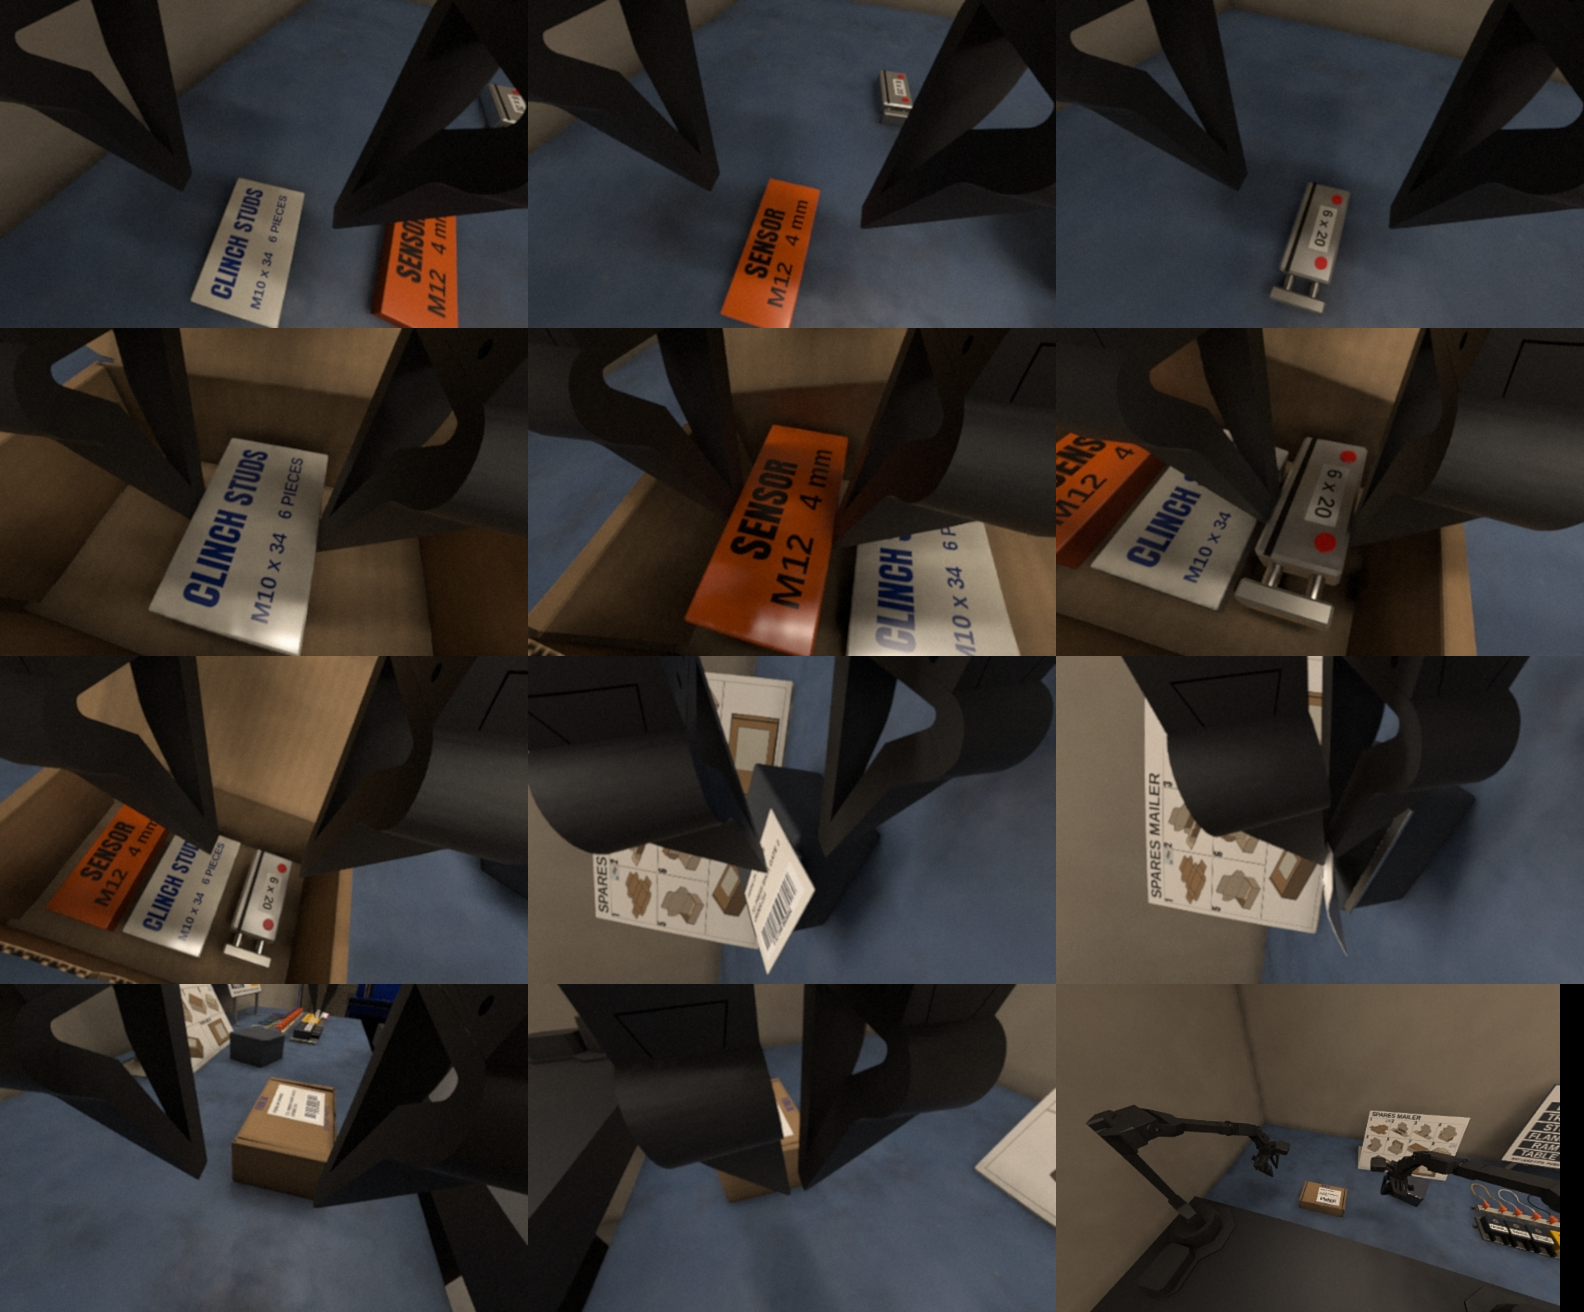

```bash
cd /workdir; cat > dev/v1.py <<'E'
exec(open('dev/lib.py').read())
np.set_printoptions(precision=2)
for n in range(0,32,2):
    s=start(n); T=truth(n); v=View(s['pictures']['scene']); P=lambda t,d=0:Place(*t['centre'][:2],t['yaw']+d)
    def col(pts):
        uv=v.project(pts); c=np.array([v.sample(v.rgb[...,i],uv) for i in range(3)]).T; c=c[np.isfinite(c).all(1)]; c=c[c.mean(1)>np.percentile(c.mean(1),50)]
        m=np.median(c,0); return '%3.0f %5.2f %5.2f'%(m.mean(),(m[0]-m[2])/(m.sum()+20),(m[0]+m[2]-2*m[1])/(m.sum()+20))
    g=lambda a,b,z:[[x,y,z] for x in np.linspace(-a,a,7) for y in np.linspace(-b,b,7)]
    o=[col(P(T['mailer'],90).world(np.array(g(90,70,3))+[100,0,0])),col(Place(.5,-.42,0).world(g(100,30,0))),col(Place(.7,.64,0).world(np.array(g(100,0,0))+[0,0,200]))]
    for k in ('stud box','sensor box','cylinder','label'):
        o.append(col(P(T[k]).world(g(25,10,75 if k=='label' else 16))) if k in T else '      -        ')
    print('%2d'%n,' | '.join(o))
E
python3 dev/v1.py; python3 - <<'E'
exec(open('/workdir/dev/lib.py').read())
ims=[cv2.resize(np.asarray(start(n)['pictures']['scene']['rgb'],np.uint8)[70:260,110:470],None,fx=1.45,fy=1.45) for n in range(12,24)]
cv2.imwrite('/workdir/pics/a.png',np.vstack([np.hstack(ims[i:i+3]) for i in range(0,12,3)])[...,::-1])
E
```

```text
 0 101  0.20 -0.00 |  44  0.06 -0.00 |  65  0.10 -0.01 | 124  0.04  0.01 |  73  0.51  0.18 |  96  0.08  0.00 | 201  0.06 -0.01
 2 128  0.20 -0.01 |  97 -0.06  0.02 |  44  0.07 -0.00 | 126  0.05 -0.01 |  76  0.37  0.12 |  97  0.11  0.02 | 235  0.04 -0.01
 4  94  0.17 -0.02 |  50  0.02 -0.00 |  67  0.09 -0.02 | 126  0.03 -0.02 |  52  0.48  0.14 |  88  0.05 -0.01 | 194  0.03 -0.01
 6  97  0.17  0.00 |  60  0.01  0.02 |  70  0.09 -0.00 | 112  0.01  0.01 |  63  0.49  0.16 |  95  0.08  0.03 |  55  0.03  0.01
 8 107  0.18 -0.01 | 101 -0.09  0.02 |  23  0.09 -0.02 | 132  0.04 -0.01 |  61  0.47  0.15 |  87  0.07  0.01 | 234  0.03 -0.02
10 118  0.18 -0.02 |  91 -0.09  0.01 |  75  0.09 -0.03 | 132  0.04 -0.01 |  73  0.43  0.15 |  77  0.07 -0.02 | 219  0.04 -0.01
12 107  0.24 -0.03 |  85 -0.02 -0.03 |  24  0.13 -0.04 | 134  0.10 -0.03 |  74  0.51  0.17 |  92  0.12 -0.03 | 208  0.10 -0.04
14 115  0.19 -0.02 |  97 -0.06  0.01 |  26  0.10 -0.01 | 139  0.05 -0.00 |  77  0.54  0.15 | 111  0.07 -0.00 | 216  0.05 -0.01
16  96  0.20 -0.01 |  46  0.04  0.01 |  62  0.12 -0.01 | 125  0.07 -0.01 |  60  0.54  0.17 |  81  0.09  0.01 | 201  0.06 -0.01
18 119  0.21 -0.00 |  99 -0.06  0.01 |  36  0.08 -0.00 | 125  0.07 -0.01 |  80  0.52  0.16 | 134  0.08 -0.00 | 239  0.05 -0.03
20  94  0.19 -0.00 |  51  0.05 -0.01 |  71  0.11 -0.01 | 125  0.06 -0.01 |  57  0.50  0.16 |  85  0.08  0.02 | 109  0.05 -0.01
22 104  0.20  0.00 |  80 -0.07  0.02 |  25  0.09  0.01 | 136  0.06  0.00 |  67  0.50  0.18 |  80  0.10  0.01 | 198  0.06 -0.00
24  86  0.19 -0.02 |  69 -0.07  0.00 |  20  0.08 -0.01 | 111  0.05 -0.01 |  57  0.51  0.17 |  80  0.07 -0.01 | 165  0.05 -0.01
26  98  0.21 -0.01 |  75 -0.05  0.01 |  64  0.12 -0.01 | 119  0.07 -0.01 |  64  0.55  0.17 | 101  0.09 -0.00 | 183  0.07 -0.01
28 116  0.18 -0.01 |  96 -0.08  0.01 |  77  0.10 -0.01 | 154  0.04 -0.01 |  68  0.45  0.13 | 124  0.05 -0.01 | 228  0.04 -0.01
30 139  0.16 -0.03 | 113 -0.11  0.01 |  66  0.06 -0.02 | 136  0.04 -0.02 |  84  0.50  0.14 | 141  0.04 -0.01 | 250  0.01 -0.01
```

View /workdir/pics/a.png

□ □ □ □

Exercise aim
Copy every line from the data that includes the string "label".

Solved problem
    for k in ('stud box','sensor box','cylinder','label'):
        o.append(col(P(T[k]).world(g(25,10,75 if k=='label' else 16))) if k in T else '      -        ')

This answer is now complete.